Wednesday, July 27, 2011

Natural Experiments of History

The title of this essay is the same as a book edited by Jared Diamond and James A. Robinson, published in 2010 by Harvard University Press.  The book explores the general method of natural experiments applied to human societies and history.  It was tempting to title this essay "Cultural Experiments," because the emphasis of their book is on inhabited places, social institutions, and human actions.  But the cognitive dissonance of natural, experiment, and history in one title is an appropriate mental stimulus for the message they present. 

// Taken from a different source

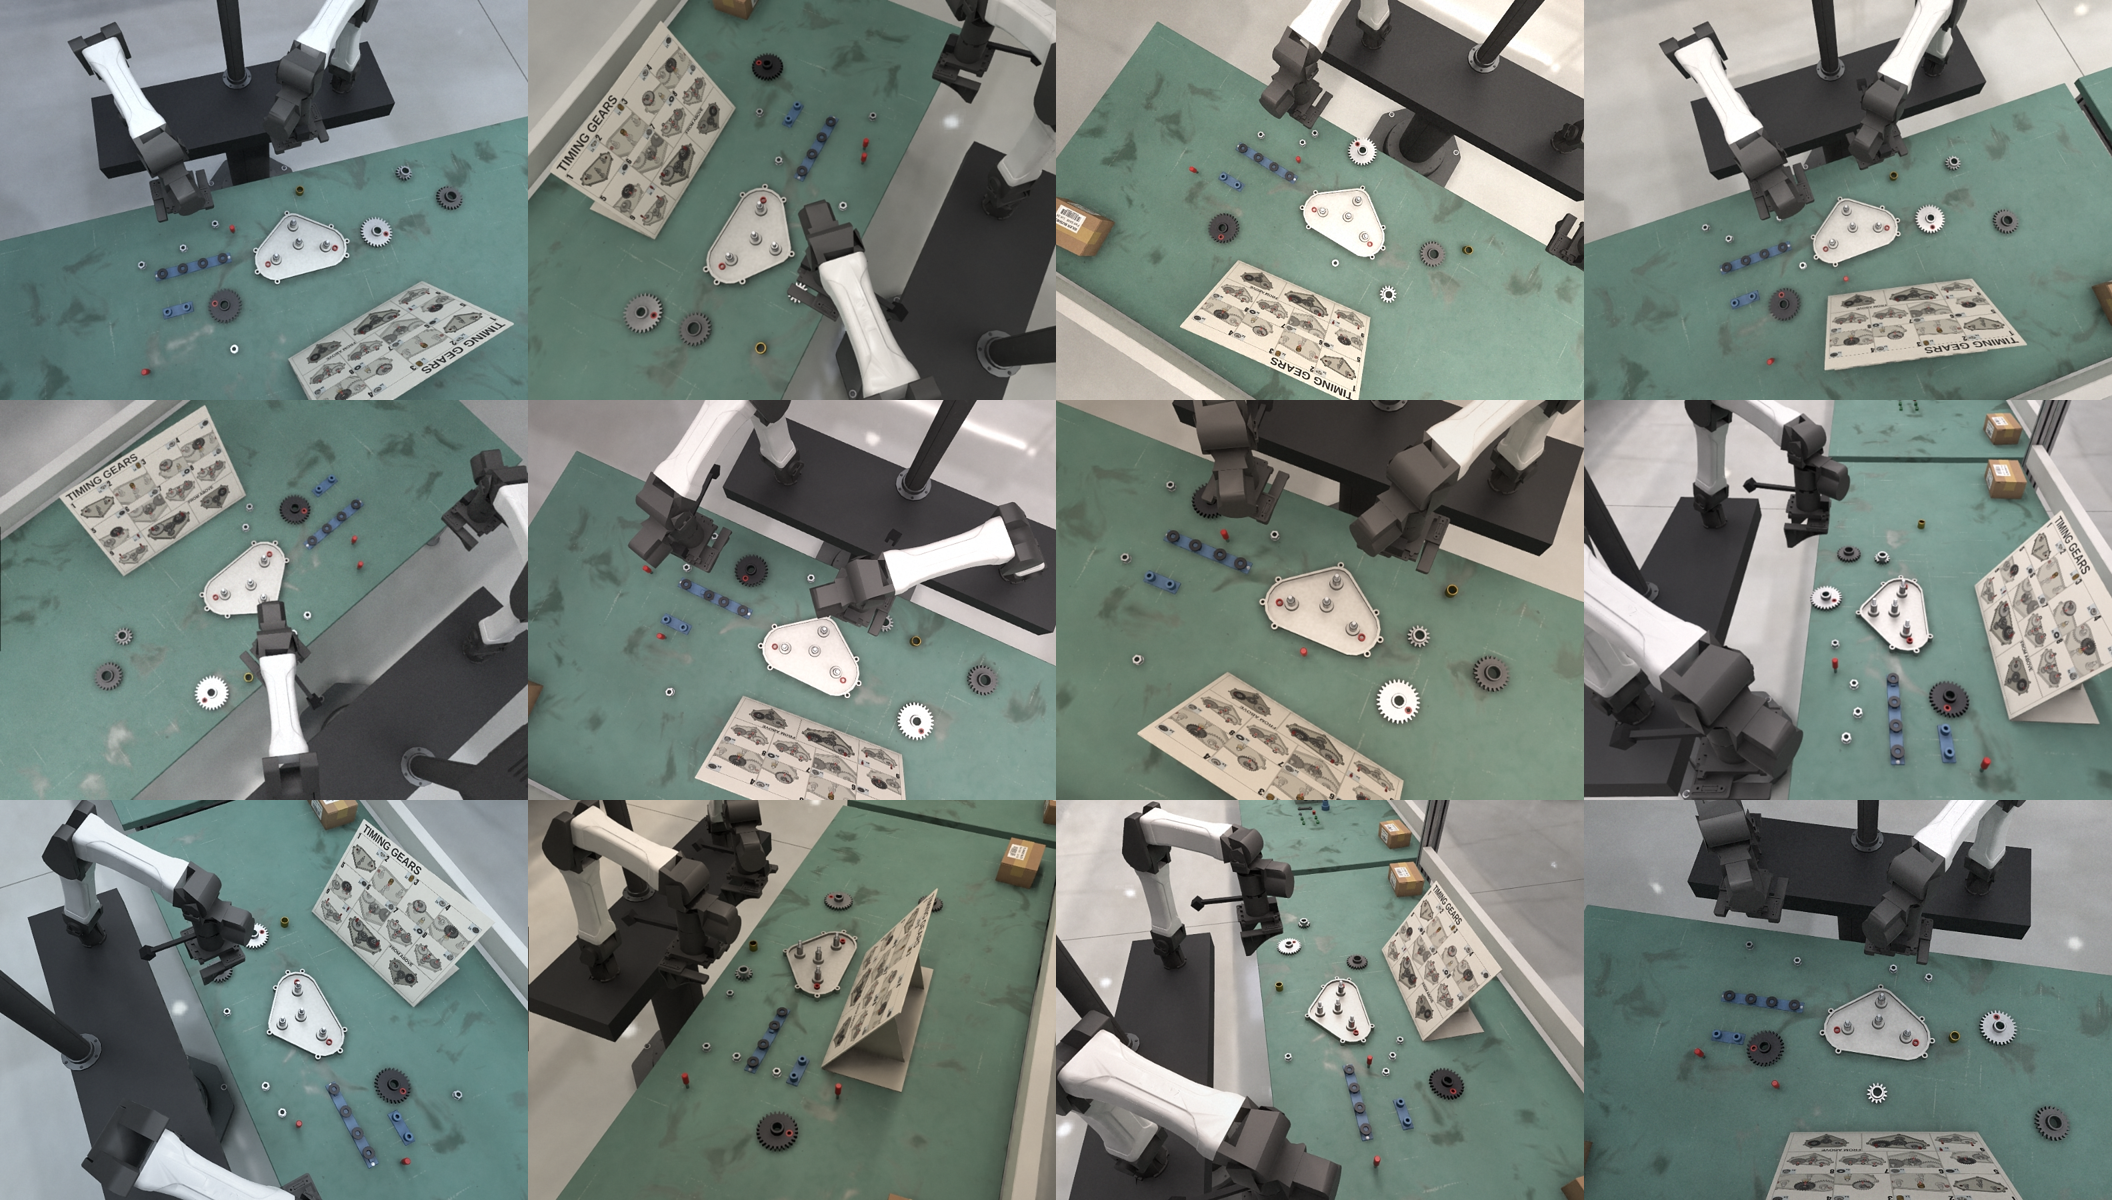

Experiments are controlled comparisons deliberately set up to expose the effect on one or a very few variables on some structure or process.  Greatest confidence is afforded by laboratory experiments where all external conditions can be held constant, or field experiments where even the conditions outdoors are kept as constant as possible while varying the presumed cause.  A randomized comparison between a treatment and a control is still the statistically most unassailable approach.  However, even with this paragon of knowledge creation, great creativity must be brought to bear to ensure that the external conditions are indeed well known and no causative factors are left unaccounted for.  Furthermore, there is a trade off between rigor and realism in experiments.  The more controlled a situation is the greater the distance from messy reality.

Patterson Park, Baltimore
Experiments in Culture and History
What are researchers to do if they can't control the environment and vary one or two factors at a time?  After all, history can't be redone, and there are ethical constraints to manipulation in inhabited systems.  Many people have assumed that this means the power of experimentation is unavailable in such situations.  This would disadvantage those who are interested in complex systems, in much of human agency, and in historical causation.  What influence do the conditions of the past have on the outcomes in the present?  

This is the problem that Diamond and Robinson address.  They open and close the book with chapters outlining the issues and summarizing the successful strategies for dealing with found or natural experiments.  Indeed, the cultural and historical comparisons, and the comparisons of socio-ecological conditions that the book presents are far from some haphazard stumbling across a good comparison that has the hallmarks of an experiment.  Great care is taken in evaluating the similarities and differences among the control and the treatment historical or initial conditions.

In addition to the introductory and closing chapters, the book addresses several cases:
  • ·         Polynesian cultural evolution,
  • ·         Frontier boom/bust cycles,
  • ·         Banking institutions and development,
  • ·         Comparisons of environment and social controls on Pacific islands,
  • ·         The consequences of the slave trade in Africa,
  • ·         How colonial land tenure practices influences current public goods,
  • ·         The role of the French revolution in speeding the transition to capitalism.

Baltimore: Boom and Bust on Frontier?
The chapters are written in a very approachable style while at the same time explaining the rigorous assessment of conditions to ensure the validity of the comparisons.  All repay attention.  However, perhaps of greatest relevance to the Baltimore Ecosystem Study, with our new emphasis on the transition from the sanitary to the sustainable city, is the chapter by James Belich on "Exploding Wests: Boom and Bust in Nineteenth-Century Settler Societies" (pages 53-87).  The chapter covers the American West, and the British "West" consisting of Canada, Australia, New Zealand, and South Africa.  The transfer of human, financial, and material capital from an established metropolitan area to a frontier, with an associated increase in vectors of mass transfer; media and modes of communication; and booster institutions and businesses characterize booms.  The creation of local infrastructure during a boom is a major commitment.  Busts, crashes, or panics, on the other hand are characterized by reduced human population growth and reduced economic growth.  They can last for two to ten years, and generate by an economy dominated by new or increased exports.  The "conquest of distance" is a feature of successful export recoveries.

There are repeated cycles of boom and bust throughout the global, Anglo-American Wests.  What relevance does this kind of thinking have for the transition from the post-industrial, sanitary city to the sustainable city of the future?  It's a question we should consider.  And attention to the methodology of cultural or natural experiments in an urban LTER is also an important matter.  So this book has double relevance to BES.